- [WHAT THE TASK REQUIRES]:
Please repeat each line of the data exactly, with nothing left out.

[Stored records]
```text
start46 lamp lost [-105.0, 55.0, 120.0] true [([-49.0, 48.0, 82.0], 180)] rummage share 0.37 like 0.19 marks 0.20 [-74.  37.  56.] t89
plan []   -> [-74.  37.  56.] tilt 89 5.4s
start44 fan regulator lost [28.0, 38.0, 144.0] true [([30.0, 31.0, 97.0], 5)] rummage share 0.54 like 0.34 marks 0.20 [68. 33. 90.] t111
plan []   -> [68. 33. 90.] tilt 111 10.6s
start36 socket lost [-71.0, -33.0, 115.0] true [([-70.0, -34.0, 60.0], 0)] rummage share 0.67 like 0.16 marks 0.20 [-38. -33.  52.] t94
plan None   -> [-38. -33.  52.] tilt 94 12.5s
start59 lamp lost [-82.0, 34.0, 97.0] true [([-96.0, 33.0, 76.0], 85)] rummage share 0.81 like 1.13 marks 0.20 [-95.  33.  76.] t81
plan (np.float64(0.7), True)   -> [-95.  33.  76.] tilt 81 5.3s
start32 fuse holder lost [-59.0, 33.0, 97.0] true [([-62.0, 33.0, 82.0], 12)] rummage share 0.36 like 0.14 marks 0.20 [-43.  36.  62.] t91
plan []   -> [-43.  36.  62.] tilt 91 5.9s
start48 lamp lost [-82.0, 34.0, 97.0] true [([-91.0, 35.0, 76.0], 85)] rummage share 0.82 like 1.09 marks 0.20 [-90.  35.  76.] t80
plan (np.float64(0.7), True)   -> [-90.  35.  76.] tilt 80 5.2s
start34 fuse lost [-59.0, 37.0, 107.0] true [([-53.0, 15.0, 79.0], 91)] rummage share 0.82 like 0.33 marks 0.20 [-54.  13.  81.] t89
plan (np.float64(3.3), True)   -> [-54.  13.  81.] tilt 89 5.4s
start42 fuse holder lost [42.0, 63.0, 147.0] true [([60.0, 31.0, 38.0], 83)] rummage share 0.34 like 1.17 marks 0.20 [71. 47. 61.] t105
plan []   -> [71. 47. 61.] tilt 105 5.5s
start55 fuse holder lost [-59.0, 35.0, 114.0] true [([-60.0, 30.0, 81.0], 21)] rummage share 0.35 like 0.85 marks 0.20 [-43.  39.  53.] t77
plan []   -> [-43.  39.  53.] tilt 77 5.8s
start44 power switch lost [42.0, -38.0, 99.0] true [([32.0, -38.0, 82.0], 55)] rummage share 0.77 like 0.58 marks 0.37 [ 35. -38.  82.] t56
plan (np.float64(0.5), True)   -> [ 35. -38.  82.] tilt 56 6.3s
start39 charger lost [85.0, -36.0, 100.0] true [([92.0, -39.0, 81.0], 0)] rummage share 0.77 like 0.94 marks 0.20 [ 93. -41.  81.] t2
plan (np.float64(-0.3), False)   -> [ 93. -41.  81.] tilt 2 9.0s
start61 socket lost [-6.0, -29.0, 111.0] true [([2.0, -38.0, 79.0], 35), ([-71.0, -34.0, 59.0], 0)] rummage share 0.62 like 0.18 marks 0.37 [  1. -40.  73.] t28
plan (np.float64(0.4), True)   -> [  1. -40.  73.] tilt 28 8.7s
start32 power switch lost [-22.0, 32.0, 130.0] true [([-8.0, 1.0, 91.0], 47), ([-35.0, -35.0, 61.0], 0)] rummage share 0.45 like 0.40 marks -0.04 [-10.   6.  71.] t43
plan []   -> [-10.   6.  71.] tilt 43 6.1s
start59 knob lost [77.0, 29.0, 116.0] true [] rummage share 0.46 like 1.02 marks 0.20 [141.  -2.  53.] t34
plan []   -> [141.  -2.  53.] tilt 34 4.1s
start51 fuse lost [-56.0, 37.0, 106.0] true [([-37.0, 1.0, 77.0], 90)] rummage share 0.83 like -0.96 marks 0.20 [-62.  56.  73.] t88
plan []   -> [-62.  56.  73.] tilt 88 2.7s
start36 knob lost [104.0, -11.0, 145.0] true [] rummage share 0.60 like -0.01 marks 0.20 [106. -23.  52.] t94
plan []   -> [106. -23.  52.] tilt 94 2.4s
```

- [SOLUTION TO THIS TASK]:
```text
start46 lamp lost [-105.0, 55.0, 120.0] true [([-49.0, 48.0, 82.0], 180)] rummage share 0.37 like 0.19 marks 0.20 [-74.  37.  56.] t89
plan []   -> [-74.  37.  56.] tilt 89 5.4s
start44 fan regulator lost [28.0, 38.0, 144.0] true [([30.0, 31.0, 97.0], 5)] rummage share 0.54 like 0.34 marks 0.20 [68. 33. 90.] t111
plan []   -> [68. 33. 90.] tilt 111 10.6s
start36 socket lost [-71.0, -33.0, 115.0] true [([-70.0, -34.0, 60.0], 0)] rummage share 0.67 like 0.16 marks 0.20 [-38. -33.  52.] t94
plan None   -> [-38. -33.  52.] tilt 94 12.5s
start59 lamp lost [-82.0, 34.0, 97.0] true [([-96.0, 33.0, 76.0], 85)] rummage share 0.81 like 1.13 marks 0.20 [-95.  33.  76.] t81
plan (np.float64(0.7), True)   -> [-95.  33.  76.] tilt 81 5.3s
start32 fuse holder lost [-59.0, 33.0, 97.0] true [([-62.0, 33.0, 82.0], 12)] rummage share 0.36 like 0.14 marks 0.20 [-43.  36.  62.] t91
plan []   -> [-43.  36.  62.] tilt 91 5.9s
start48 lamp lost [-82.0, 34.0, 97.0] true [([-91.0, 35.0, 76.0], 85)] rummage share 0.82 like 1.09 marks 0.20 [-90.  35.  76.] t80
plan (np.float64(0.7), True)   -> [-90.  35.  76.] tilt 80 5.2s
start34 fuse lost [-59.0, 37.0, 107.0] true [([-53.0, 15.0, 79.0], 91)] rummage share 0.82 like 0.33 marks 0.20 [-54.  13.  81.] t89
plan (np.float64(3.3), True)   -> [-54.  13.  81.] tilt 89 5.4s
start42 fuse holder lost [42.0, 63.0, 147.0] true [([60.0, 31.0, 38.0], 83)] rummage share 0.34 like 1.17 marks 0.20 [71. 47. 61.] t105
plan []   -> [71. 47. 61.] tilt 105 5.5s
start55 fuse holder lost [-59.0, 35.0, 114.0] true [([-60.0, 30.0, 81.0], 21)] rummage share 0.35 like 0.85 marks 0.20 [-43.  39.  53.] t77
plan []   -> [-43.  39.  53.] tilt 77 5.8s
start44 power switch lost [42.0, -38.0, 99.0] true [([32.0, -38.0, 82.0], 55)] rummage share 0.77 like 0.58 marks 0.37 [ 35. -38.  82.] t56
plan (np.float64(0.5), True)   -> [ 35. -38.  82.] tilt 56 6.3s
start39 charger lost [85.0, -36.0, 100.0] true [([92.0, -39.0, 81.0], 0)] rummage share 0.77 like 0.94 marks 0.20 [ 93. -41.  81.] t2
plan (np.float64(-0.3), False)   -> [ 93. -41.  81.] tilt 2 9.0s
start61 socket lost [-6.0, -29.0, 111.0] true [([2.0, -38.0, 79.0], 35), ([-71.0, -34.0, 59.0], 0)] rummage share 0.62 like 0.18 marks 0.37 [  1. -40.  73.] t28
plan (np.float64(0.4), True)   -> [  1. -40.  73.] tilt 28 8.7s
start32 power switch lost [-22.0, 32.0, 130.0] true [([-8.0, 1.0, 91.0], 47), ([-35.0, -35.0, 61.0], 0)] rummage share 0.45 like 0.40 marks -0.04 [-10.   6.  71.] t43
plan []   -> [-10.   6.  71.] tilt 43 6.1s
start59 knob lost [77.0, 29.0, 116.0] true [] rummage share 0.46 like 1.02 marks 0.20 [141.  -2.  53.] t34
plan []   -> [141.  -2.  53.] tilt 34 4.1s
start51 fuse lost [-56.0, 37.0, 106.0] true [([-37.0, 1.0, 77.0], 90)] rummage share 0.83 like -0.96 marks 0.20 [-62.  56.  73.] t88
plan []   -> [-62.  56.  73.] tilt 88 2.7s
start36 knob lost [104.0, -11.0, 145.0] true [] rummage share 0.60 like -0.01 marks 0.20 [106. -23.  52.] t94
plan []   -> [106. -23.  52.] tilt 94 2.4s
```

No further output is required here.